How much do your live shows vary in terms of the vibe/material? More improvised and noise-based than say, the songs on Beach Head?
It was kind of a hard decision when I was trying to figure out how to do Sun Araw live, but I realized that to go back to the generative process in a live setting just couldn't take these jams into the fullness, the intended zones. So I had to go back to the recordings and strip them down to their essentials, and then make some cassette tape loops. William helps me out live, to get where I'm going, and we improvise in the modes that are established, to bring the ideas full circle. It's a deconstruction of the music into really basic or even cliched forms, and then flooding it with a psychedelic ethos of transcendence through repetition. But mostly, the records are about the vibrations, and live it's about feeling good. It's great to take these individual contemplations and infuse them with a heavy dose of brotherhood; then we're just pushing those same buttons over and over until something new comes out.

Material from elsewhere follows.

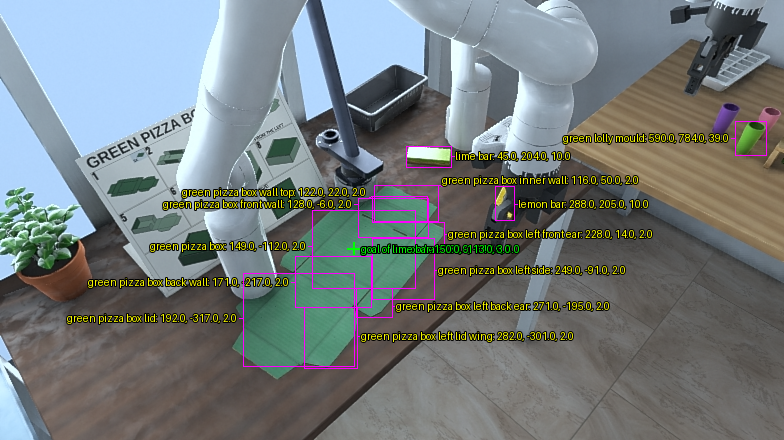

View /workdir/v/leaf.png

I love the tension that I find between organic textures and electric feelings, like, "Hey Mandala" on the Predator Vision split has a weird mix of the ravaged and calm/blissed out. Like swampy or beachy atmospheres inside a warehouse space or something. Is there anything in particular yr enjoying tapping into at the moment?

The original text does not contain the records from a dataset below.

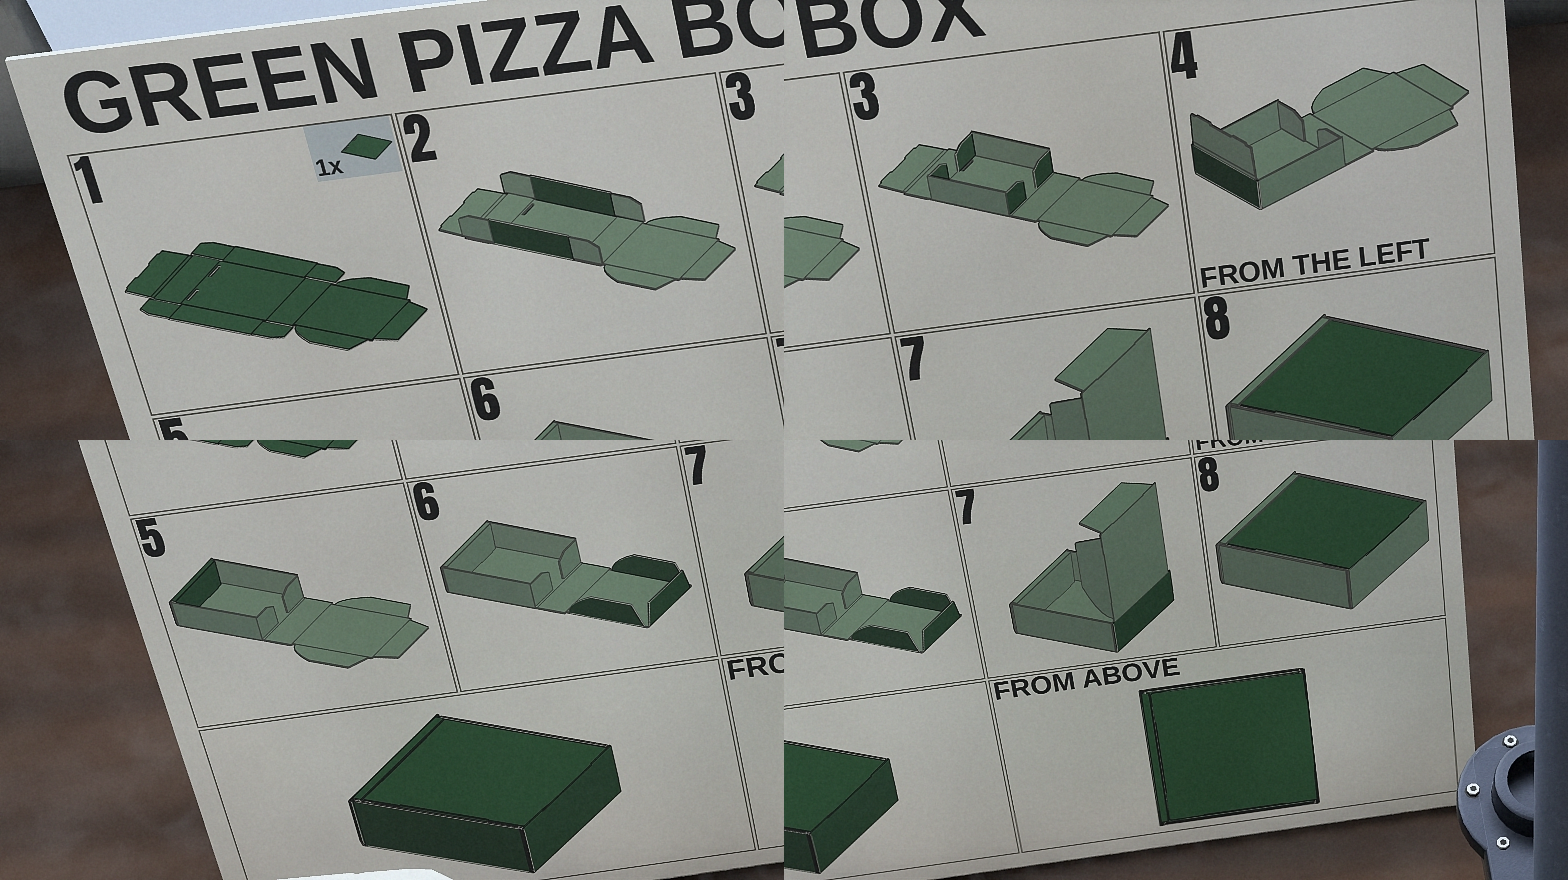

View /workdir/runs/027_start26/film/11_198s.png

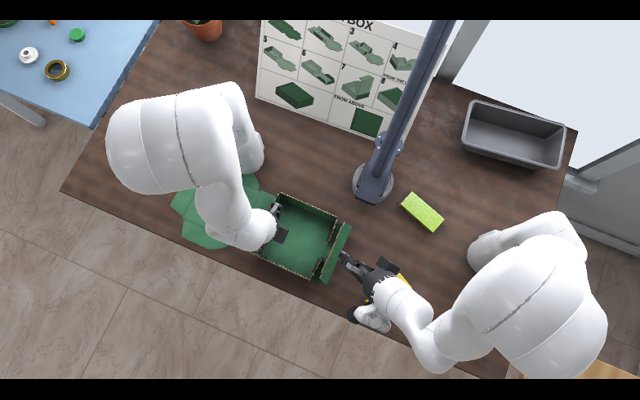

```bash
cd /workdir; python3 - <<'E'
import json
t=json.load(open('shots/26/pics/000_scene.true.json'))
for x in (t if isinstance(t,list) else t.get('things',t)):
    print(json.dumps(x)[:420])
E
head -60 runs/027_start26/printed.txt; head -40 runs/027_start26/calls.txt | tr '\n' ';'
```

Yeah man! The images and situations which music evokes are really important, but also completely personal. Like everyone, I have really intense emotional relationships to albums because of where and when I've listened to them, and I cherish those relationships, but it's not something you can prescribe. I think you put the vibes out there, shake 'em around, and hope people understand well enough to build a suitable environment around the record, but you can't control it or maybe you weren't clear enough. And I'm all for people creating their own zones anyhow. I guess I can say that the new record is definitely more of a night-time record, it's sort of themed around that space. Nights full of heavy deeds.
What are you working on next?
The new studio space has been named Sun Ark studios, and so I'm working on a 7” called “Sun Ark.” I had about a three-month spell after finishing “Heavy Deeds” where I didn't do much Sun Araw stuff, we were really working a lot on new Magic Lantern material. But since we got back from Europe I've been recording a lot, already starting to form basic patterns and structures for the next LP. Excitement city.